Kilmainham Gaol -- 5 Fascinating Facts -- Horrors, Executions, Shocking Conditions

Kilmainham Gaol, Ireland

 


Kilmainham Gaol should be on every serious tourist's to-do list. Don't worry about what there is to do while in Dublin, where you'll find many worthy historical places and sites that tell a moving story such as Kilmainham Gaol. Here are definitely the 5 top facts you must learn about the infamous former prison.


1. What is Kilmainham Gaol?

By just having read history textbooks back in college, you still may not know what Kilmainham Gaol is only from reading its name. But if you love history, then you already surmised correctly that it's a prison, or more precisely, a medieval prison. Now, it serves a very different purpose as a museum to relate the horrors that once occurred here to tourists.


2. Short History Lesson

It was constructed in 1796, managed by Dublin's Grand Jury. The new prison was built in 1796 to replace the last one and referred to as the new Gaol as a distinction from the old one. Many Irish revolutionaries experienced their death here at the British rulers' orders.

Infamous for its awfully filthy and revolting living conditions, it housed many criminals, men, women, and even children as young as 10-years-old. Gaol did not distinguish inmates based on gender and often men and women were imprisoned together in a frequently overpacked room.


3. Men received better treatment than women

It was quite sad the reigning discrimination. Both male and female inmates were not just kept locked together, but the females were treated far worse than their male counterparts. For example, the bedding: while male prisoners slept often on metallic cots, female inmates slept either on the cold hard floors or on straw. This double standard and awful debasing treatment is astonishing.


4. Usually, prisoners were hung outside

Public executions took place only a few centuries ago. It provided some kind of sadistic pleasure to a certain crowd of people; in addition, they were means to ensure that everyone in jail followed the rules and instilled a healthy dose of fear in them.

From beheadings to the guillotine, public executions were very popular and it was the same in Dublin between the 17th and 18th century.
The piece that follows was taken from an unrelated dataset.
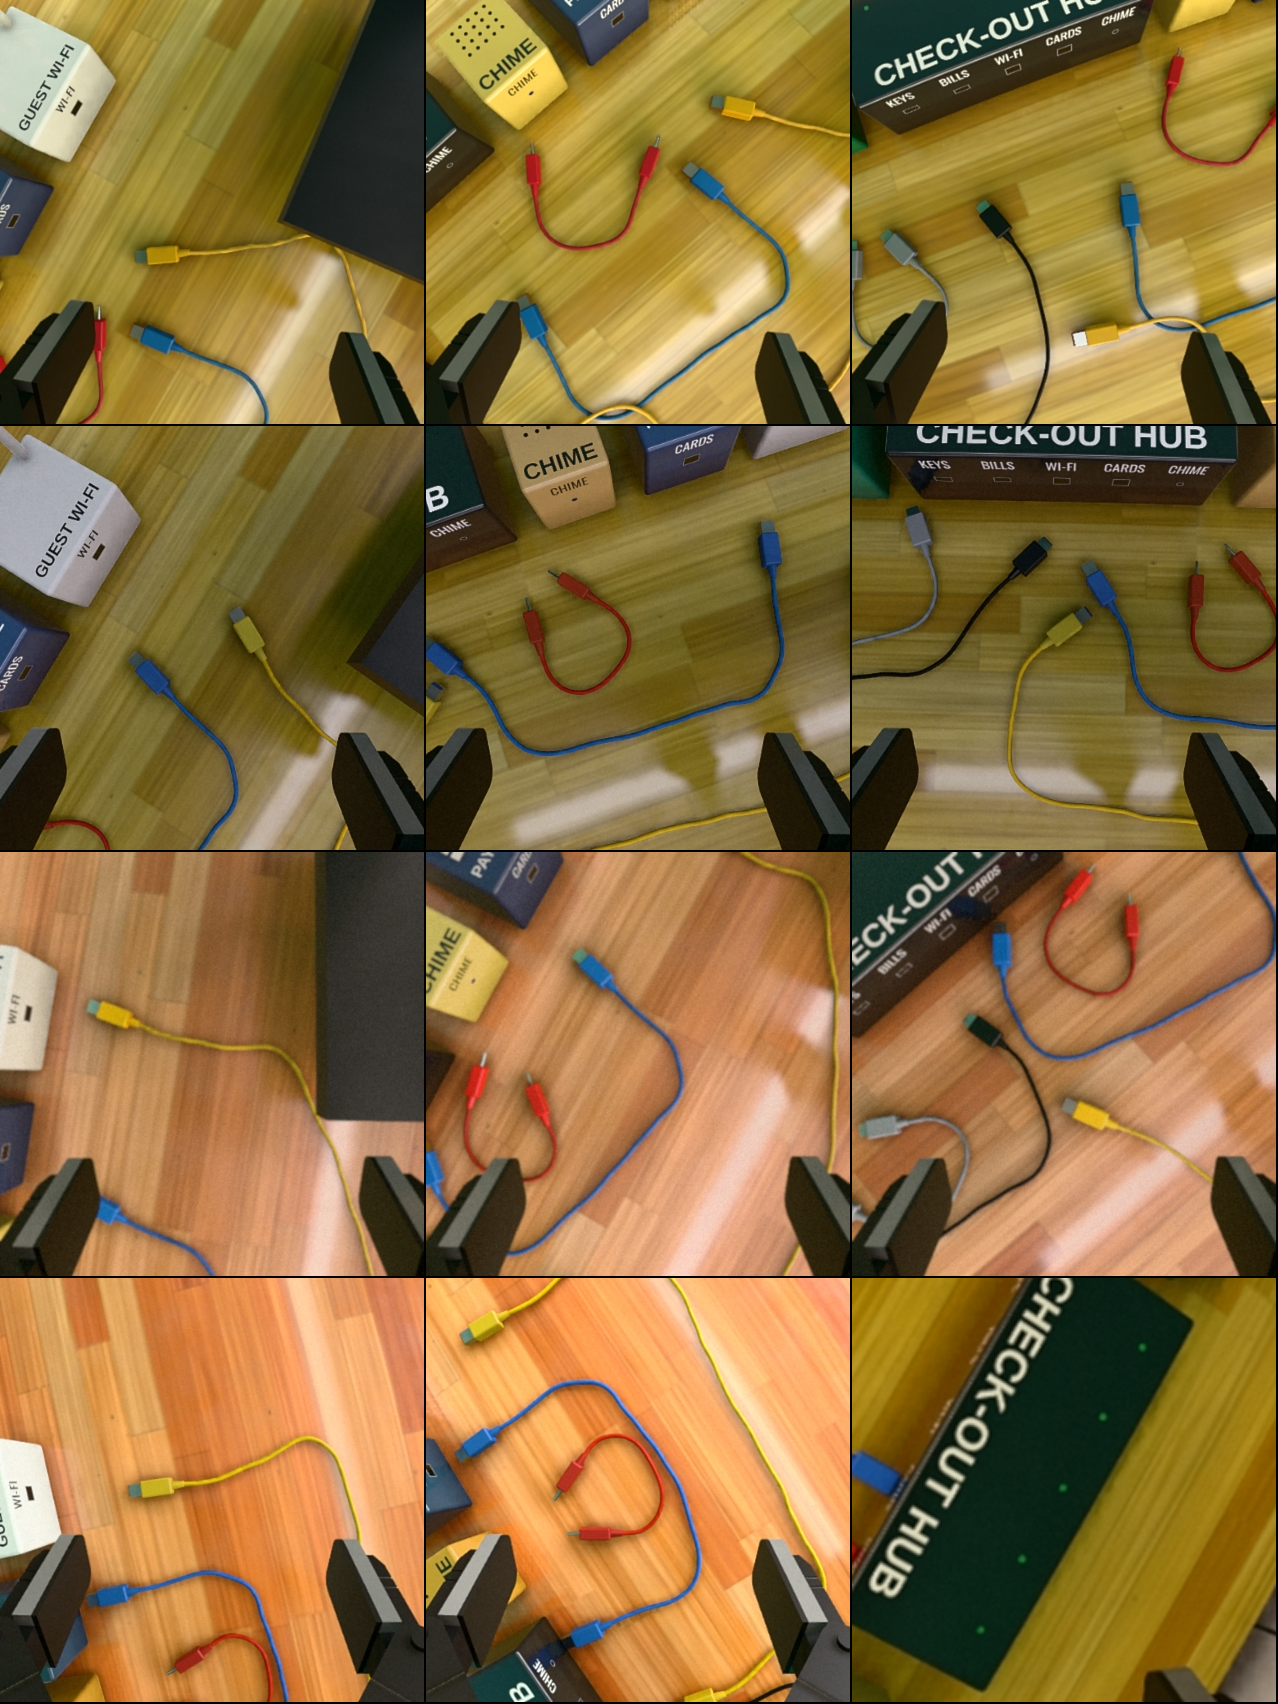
Prisoners receiving a death sentence were hung in shame in front of an audience. But after some time, when the need for the hang man's noose diminished, a small hanging noose materialized, getting incorporated into the prison's design and blueprint.


5. Kilmainham Gaol's restoration

The prison's operations stopped in 1924 because the then government disliked the image it portrayed which wasn't the message its government wanted to transmit.

After a while, the structure was abandoned in disrepair till there was a decision made to restore it in 1958. Eventually, after the historical society lobbied a lot, funds finally came for its renovation. Following years of restoration work by paid helpers and volunteers, Kilmainham Gaol opened at last to the general public in 1971. Since then, it has turned into a museum for visitors to tour and perhaps even "relive" a one-thousandth part of what former prisoners underwent.